Last Thursday, however, a Goop newsletter included something notable even by that standard in its “full detox package”: the Implant O-Rama System At-Home Coffee Enema for $135.
Goop promoted a DIY kit for a user to insert coffee into his or her own rectum.
An enema is something doctors may recommend to people about to undergo a colonoscopy or who have obstructed bowels. It involves pushing water through a tube into the patient’s rectum to stimulate the intestines and empty everything in there.
According to Forbes, “Most doctors don't typically recommend using enemas unless you have a problem moving your stools or need to get your colon ready for a procedure.”
Most enemas use saline solution, milk and molasses or sodium phosphate. Scott Gavura, a pharmacist writing at Science-based Medicine, said, “Coffee enemas are considered unsafe and should be avoided.”
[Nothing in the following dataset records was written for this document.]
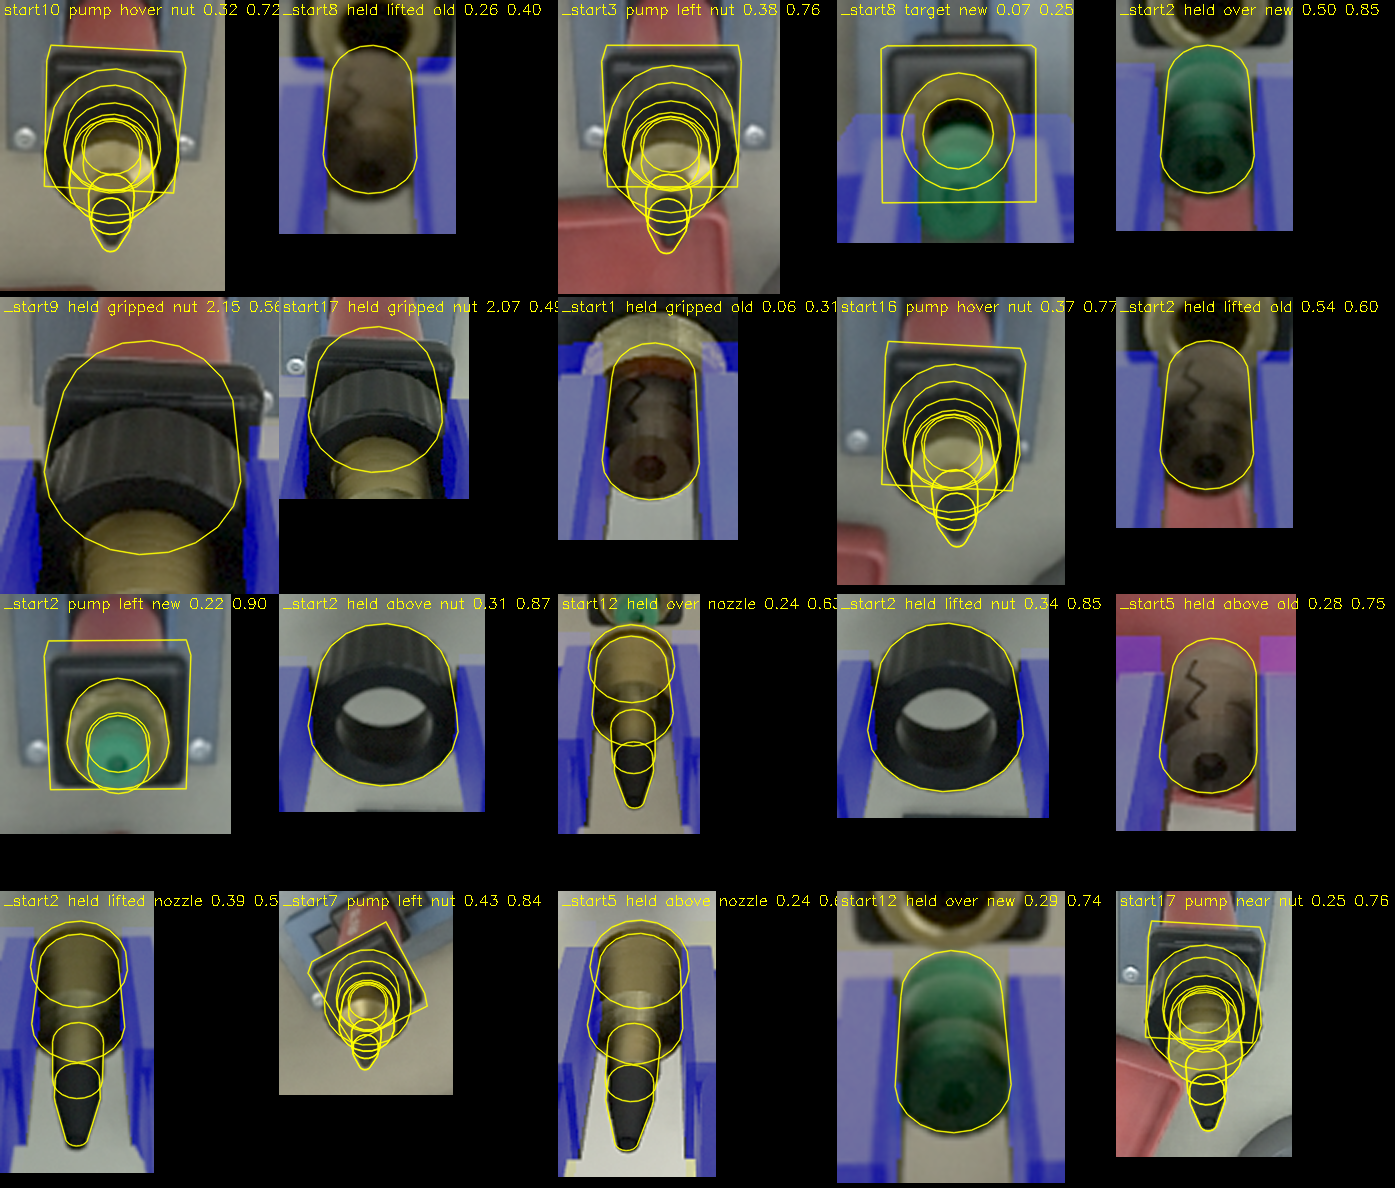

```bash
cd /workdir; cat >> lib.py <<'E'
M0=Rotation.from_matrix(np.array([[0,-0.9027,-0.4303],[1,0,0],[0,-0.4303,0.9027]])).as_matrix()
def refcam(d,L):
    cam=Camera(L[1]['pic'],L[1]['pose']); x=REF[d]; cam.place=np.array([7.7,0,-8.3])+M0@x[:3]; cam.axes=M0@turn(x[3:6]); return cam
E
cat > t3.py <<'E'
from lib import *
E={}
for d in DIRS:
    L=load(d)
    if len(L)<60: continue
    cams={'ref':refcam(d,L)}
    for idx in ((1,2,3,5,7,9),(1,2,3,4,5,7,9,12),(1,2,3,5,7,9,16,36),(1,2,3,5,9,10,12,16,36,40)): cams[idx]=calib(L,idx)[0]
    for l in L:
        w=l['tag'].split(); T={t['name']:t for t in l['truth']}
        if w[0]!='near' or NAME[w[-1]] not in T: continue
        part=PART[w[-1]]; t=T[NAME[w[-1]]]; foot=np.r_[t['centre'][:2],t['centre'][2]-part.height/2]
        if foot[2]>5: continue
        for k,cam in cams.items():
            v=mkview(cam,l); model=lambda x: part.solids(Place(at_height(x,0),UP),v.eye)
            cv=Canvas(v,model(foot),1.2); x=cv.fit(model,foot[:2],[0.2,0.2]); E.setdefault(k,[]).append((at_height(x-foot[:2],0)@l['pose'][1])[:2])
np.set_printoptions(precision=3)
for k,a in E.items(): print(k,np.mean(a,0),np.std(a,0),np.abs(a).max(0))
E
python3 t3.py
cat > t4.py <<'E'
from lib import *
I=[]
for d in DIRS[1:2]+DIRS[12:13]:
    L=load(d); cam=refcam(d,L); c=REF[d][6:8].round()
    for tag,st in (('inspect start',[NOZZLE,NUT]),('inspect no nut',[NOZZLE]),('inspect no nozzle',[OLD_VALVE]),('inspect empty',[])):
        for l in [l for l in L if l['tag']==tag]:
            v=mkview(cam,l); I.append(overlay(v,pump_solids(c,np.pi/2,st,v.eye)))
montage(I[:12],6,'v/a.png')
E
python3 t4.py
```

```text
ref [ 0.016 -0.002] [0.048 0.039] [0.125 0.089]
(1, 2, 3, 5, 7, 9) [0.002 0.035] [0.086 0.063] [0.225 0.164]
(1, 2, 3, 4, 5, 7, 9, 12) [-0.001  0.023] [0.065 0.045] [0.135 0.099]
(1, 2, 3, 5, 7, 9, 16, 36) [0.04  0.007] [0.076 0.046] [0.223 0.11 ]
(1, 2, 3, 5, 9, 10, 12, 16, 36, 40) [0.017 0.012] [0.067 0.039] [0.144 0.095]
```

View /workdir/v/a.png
The Huffington Post found evidence of multiple deaths related to coffee enemas, and at least one case where the individual doing the coffee enema used water that was too hot and suffered rectal burns (she recovered after a few weeks).
It also linked to a letter in The American Journal of Gastroenterology that said there have been at least three cases of a gastrointestinal syndrome, proctocolitis, related to coffee enemas.
There is no evidence coffee enemas “detox” users, because scientists say there is no such thing as “detoxing.”